Signe de cette volonté d’ouverture sur l’Afrique, la compagnie aérienne Turkish Airlines, détenue à 49% par l'Etat, a rapidement étendu son réseau africain au cours des dernières années. Avec l’ouverture récente de nouvelles lignes à Nouakchott, à Abidjan et les liaisons vers le Burkina Faso, le Cameroun et le Niger rien qu'en décembre 2013, cette compagnie dessert désormais 18 pays africains avec 33 destinations au total.
Les médias
Dans le domaine de la communication, une offensive de charme initiée par le gouvernement turc, destinée à renforcer les liens entre la Turquie et l’Afrique à travers la presse, a rassemblé en mai 2012 à Ankara, la capitale turque, plus de 300 journalistes venus de 54 pays africains, dans le cadre du premier forum afro-turc sur les médias.
Kemal Öztürk, le directeur général de l’agence de presse nationale turque «Anadolu Ajansı», agence fondée en 1920 qui continue d’avoir une politique liée à celle d’Ankara, a exprimé les intérêts qu’il voyait à développer les partenariats en Afrique subsaharienne: «Nous avons désormais des équipes dans 20 pays arabes. Le monde arabe est ainsi informé de l’actualité turque en langue arabe, et la Turquie est ainsi mieux informée de l’actualité dans ces pays. Dans les prochaines années, nous souhaitons développer notre présence en Afrique. A cet égard, nous prêtons un vif intérêt à la langue swahili».
Les écoles
L’influence turque en Afrique passe aussi par l’éducation des enfants qui seront plus tard de futurs interlocuteurs turcophones et turcophiles. Des écoles ont été ouvertes dans plus de 40 pays de la région, notamment en Afrique du Sud, au Kenya, en Tanzanie et au Cameroun.
C'est La confrérie de Fethulla Gülen qui met en place ces écoles. Ce mouvement passe pour l’un des réseaux musulmans les plus influents du monde. Bien implantée dans l’économie turque et proche du gouvernement, le mouvement fondé par l’imam comprend une chaîne de télévision (Samanyolu TV), un quotidien (Zaman), une fondation, des Journalistes et Ecrivains (Gazeteciler ve Yazarlar Vakfi), un syndicat patronal (TUSKON), une association humanitaire (KIMSE YOK MU), le tout articulé autour d’un réseau d’écoles.
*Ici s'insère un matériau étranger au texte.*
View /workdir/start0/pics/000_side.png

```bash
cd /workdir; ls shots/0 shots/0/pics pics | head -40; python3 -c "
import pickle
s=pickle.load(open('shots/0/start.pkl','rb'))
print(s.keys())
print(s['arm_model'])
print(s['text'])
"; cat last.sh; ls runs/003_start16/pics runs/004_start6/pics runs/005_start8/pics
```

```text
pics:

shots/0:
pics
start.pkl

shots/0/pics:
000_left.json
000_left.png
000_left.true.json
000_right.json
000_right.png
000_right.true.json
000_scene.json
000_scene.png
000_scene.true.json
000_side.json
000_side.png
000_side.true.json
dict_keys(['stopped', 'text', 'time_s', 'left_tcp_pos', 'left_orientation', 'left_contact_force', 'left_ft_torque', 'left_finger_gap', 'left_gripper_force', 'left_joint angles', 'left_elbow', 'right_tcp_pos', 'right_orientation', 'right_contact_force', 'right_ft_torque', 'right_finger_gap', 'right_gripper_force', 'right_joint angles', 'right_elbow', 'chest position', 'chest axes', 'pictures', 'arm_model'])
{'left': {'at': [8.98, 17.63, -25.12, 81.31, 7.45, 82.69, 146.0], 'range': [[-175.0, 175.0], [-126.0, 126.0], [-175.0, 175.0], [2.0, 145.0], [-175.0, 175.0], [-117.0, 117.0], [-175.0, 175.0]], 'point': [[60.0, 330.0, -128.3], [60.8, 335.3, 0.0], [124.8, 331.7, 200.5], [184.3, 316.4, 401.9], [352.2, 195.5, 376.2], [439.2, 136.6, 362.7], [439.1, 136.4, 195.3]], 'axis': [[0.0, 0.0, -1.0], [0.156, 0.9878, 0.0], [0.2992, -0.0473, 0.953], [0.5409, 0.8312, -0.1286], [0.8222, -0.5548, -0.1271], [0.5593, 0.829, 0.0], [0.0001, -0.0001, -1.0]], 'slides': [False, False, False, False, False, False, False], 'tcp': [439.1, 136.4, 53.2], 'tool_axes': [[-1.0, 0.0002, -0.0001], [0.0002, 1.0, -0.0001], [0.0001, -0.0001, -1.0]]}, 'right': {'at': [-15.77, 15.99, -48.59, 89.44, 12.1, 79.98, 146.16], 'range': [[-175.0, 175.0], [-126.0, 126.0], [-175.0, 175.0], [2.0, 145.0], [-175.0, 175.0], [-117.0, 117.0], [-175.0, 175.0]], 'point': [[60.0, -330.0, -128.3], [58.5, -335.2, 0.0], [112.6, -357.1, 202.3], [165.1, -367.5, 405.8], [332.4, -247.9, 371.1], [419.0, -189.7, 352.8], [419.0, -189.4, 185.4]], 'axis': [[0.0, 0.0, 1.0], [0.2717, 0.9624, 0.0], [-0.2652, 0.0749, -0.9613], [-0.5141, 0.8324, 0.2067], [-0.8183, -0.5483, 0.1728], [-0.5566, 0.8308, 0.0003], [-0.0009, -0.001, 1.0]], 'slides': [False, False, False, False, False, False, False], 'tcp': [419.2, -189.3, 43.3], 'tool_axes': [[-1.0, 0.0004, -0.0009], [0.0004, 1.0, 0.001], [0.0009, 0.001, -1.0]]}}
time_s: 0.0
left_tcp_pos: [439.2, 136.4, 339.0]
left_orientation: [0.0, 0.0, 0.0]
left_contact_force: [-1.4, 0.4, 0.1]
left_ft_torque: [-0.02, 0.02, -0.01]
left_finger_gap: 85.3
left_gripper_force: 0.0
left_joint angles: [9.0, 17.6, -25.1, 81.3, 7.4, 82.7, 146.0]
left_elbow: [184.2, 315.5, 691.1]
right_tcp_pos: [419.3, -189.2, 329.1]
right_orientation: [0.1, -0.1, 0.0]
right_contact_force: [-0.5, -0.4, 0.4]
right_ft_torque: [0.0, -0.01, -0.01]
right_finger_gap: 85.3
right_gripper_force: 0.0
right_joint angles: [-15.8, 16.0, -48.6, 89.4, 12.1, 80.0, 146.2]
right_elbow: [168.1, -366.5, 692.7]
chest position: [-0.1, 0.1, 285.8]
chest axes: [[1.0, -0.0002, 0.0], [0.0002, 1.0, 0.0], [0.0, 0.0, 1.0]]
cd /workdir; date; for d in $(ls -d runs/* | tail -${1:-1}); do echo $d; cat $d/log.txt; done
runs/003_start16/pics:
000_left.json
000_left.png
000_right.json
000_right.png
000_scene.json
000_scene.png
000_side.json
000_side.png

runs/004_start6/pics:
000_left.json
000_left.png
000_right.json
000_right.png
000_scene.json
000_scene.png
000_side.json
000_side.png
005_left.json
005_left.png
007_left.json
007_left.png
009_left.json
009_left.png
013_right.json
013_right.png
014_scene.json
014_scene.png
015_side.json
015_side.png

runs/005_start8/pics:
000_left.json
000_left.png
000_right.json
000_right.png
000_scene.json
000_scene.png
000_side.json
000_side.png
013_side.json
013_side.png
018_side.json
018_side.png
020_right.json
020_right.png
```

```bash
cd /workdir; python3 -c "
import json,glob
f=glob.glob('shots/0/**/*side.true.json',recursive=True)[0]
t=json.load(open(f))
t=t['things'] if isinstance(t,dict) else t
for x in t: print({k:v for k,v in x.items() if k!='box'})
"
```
Certains des entrepreneurs proches du mouvement profitent de leurs relations commerciales fructueuses avec l’Afrique pour mettre en œuvre les préceptes du leader religieux turc. La création d’écoles se fait ainsi à l’occasion d’un parrainage qui permet à des entrepreneurs adhérant au projet du mouvement, de financer l’ouverture d’écoles turques dans ces pays. La mise en place de ce réseau d’écoles est en adéquation avec le programme gouvernemental turc «opening up to Africa» lancé en 1998, visant à accroitre non seulement les relations économiques et politiques avec l’Afrique, mais aussi les échanges culturels et sociaux.